Пряники vs парашют

                «Пряники vs парашют»
  Глава 1.
   Все звали его – «старовер», хотя  он им не был и втихомолку осенялся тремя перстами. Но прилипло и прилипло. Верующих в роте не было,  в расколе никто не смыслил, да и вряд ли знал историю явления. Но  слышимое на гражданке «старовер», где сцепились «старый» и «вера», что очень шло в их понимании человеку верующему, пришлось, как нельзя  кстати для прозвища.
    Сперва, смеялись, рисовали черта и совали под подушку. Ротный шут Черногор,  ничего умнее не придумал, как засунуть спящему между пальцев ног скрученную газету, поджечь и, дождавшись феерического пробуждения, стоя в ногах запеть срывающимся на ржание басом: «Аллилуя, да светится имя твое, иже еси на небеси, аминь!». – больше он ничего не помнил от своей бабки. 
   Однажды ночью старовер  прошел в умывальник, где застал Черногора с приятелями, готовыми поддерживать  того во всех  дурацких  его затеях.
   Как только скрипнула дверь, они как нашкодившие дети разом повернулись к староверу убрав руки за спину. По испуганным глазам видно было, что ожидали увидеть не меньше старшины с кулаком, как детская голова.
- Тьфу тебе! – Черногор облегченно выдохнул. – Чего тут?!
- Я пролил из-за черта этого! Лей мне еще, слышь!
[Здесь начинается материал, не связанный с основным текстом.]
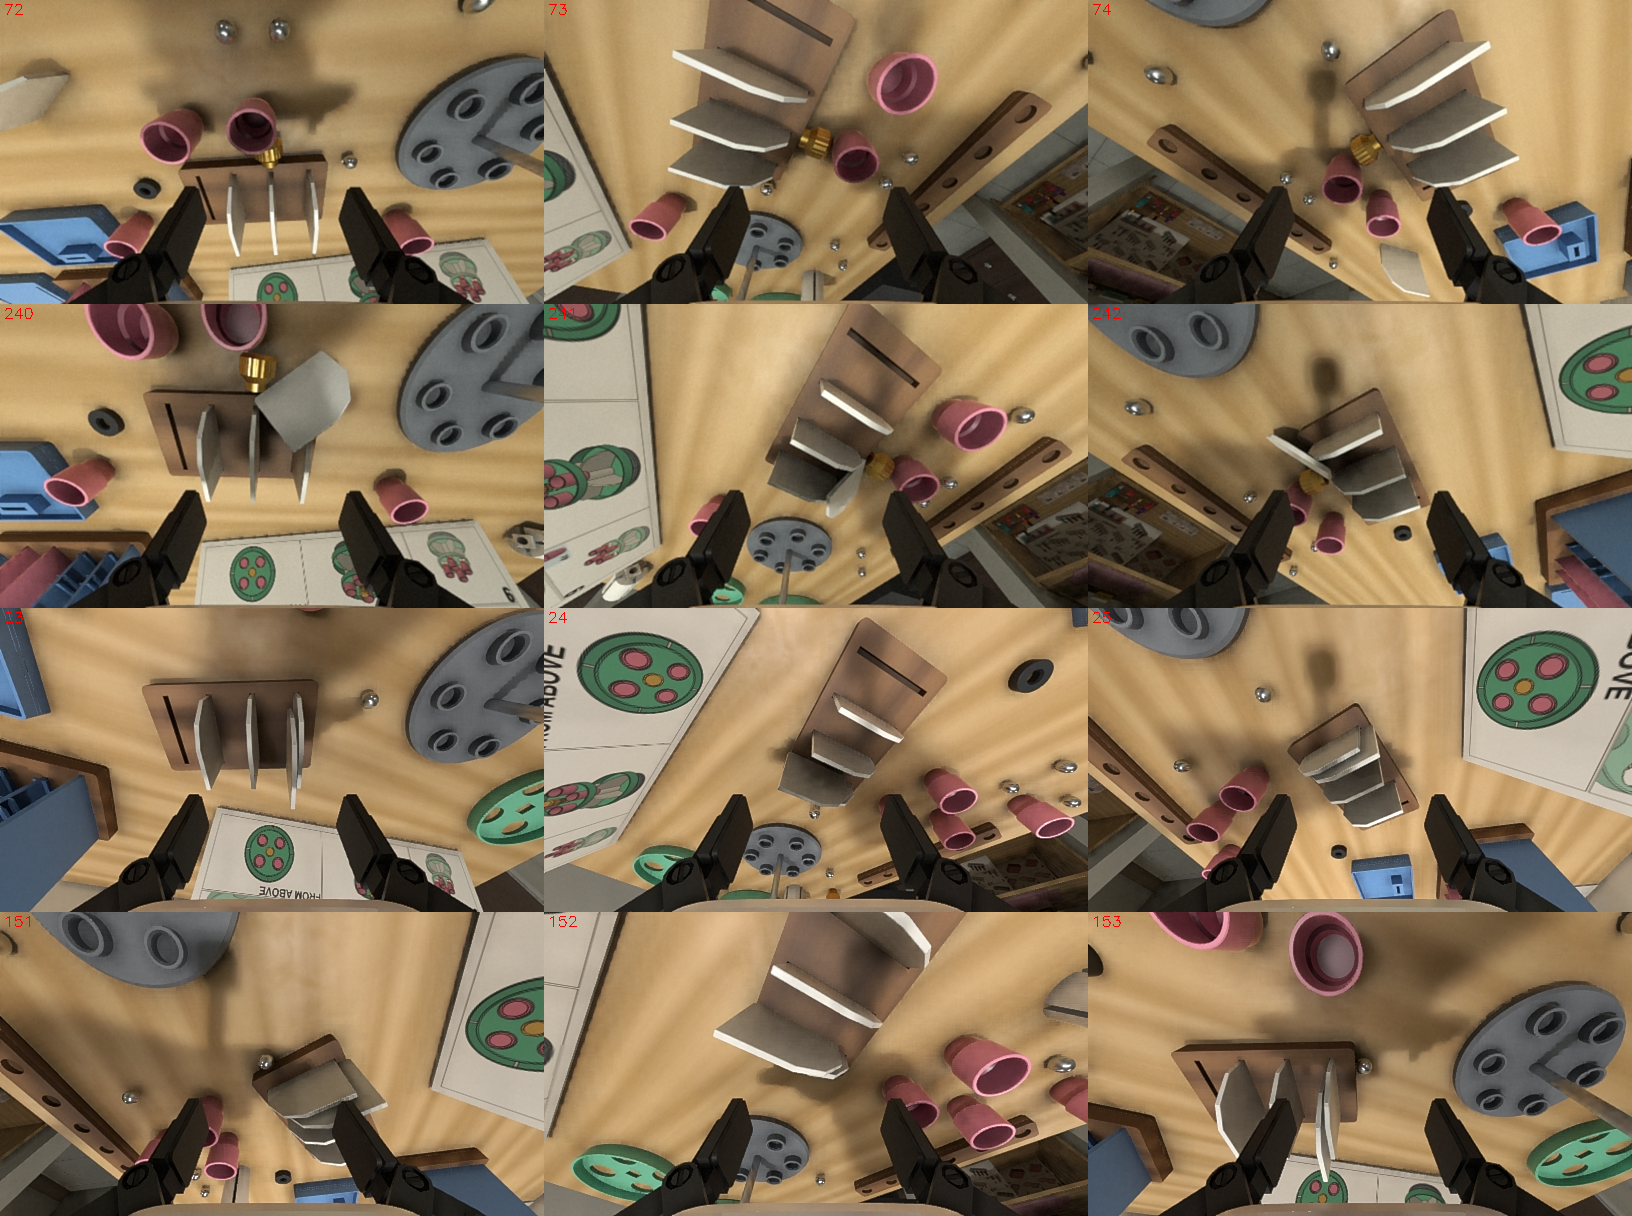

   Черногор  без слов плеснул в алюминиевую кружку плодово-ягодной отравы. После урожайного на яблоки и прочую ягоду минувшего лета,  все Кишиневские  ларьки «Пиво-воды»  забиты  бутылками с блеклыми бумажными этикетками. Порожние бутылки заворачивались  в две портянки и тут же, в умывальнике разбивались черенком швабры – неслышно и осколки в кучке. Битое стекло ссыпалось в  густой бурьян за окном – шито-крыто.
- А может и ты? – позабыв про контры, простодушно протянул Черногор бутылку.
   Старовер  мотнул головой  и  в растерянности  застыл,  не решаясь - справить нужду или вернуться в роту.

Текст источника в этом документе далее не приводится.